Has American fracking doomed Iraq?
Increasing chaos could mean a major spike in prices down the road — but while the price is up to its highest level since last December, but it’s not soaring, as it would have a decade or two ago.
This means that Americans are going to look on the Middle East in a whole new way.
In the past, the doings in distant desert dictatorships had a huge impact on what happened to our economy, even whether we had gas for our cars at all.
It’s why we went to war in 1991 to drive Saddam out of Kuwait, and why restoring Iraqi oil production after Saddam’s fall in 2003 was such a high priority.
That’s increasingly no longer the case. Fracking means Americans are going to care less and less about what happens in places like Iraq or Libya or Bahrain the Arab Emirates, even Saudi Arabia.
That’s probably good news for Americans. But it’s also bad news for the Arab Middle East. Not only is the window closing on OPEC’s ability to threaten to cut production and raise prices.
It’s also closing on those countries’ ability to get their political act together in ways that arouse our national interest.

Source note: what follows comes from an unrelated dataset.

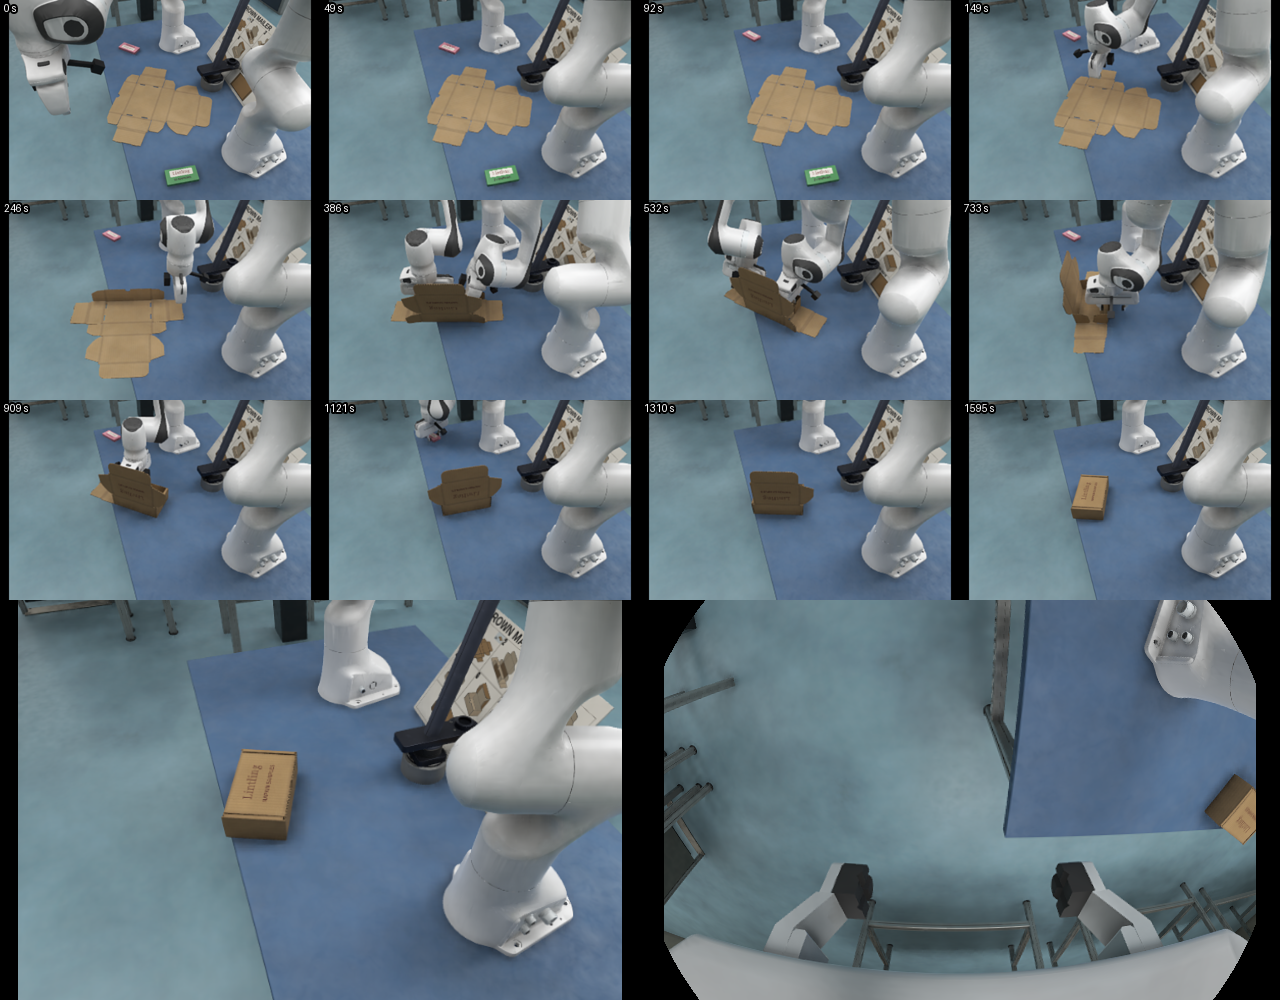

Increasingly, if they choose to murder each other in large numbers, as they are in Iraq, or turn the Middle East into a living hell, we won’t care.
No one wants failed states to become haven for terrorists—and that’s a clear and present danger with the current meltdown in Iraq.
But Americans will have no stake in sacrificing American treasure, let alone blood, for dictatorships and peoples living under them, even oil-rich ones.
So President Nouri al-Maliki shouldn’t expect U.S. airstrikes to save his tottering regime any time soon.
Fracking is, of course, controversial and frowned on by many on the Left. In fact, the anti-war Left should be cheering.
Remember "no blood for oil?" For Americans today, blood for no oil makes even less sense. And fracking is making that happen.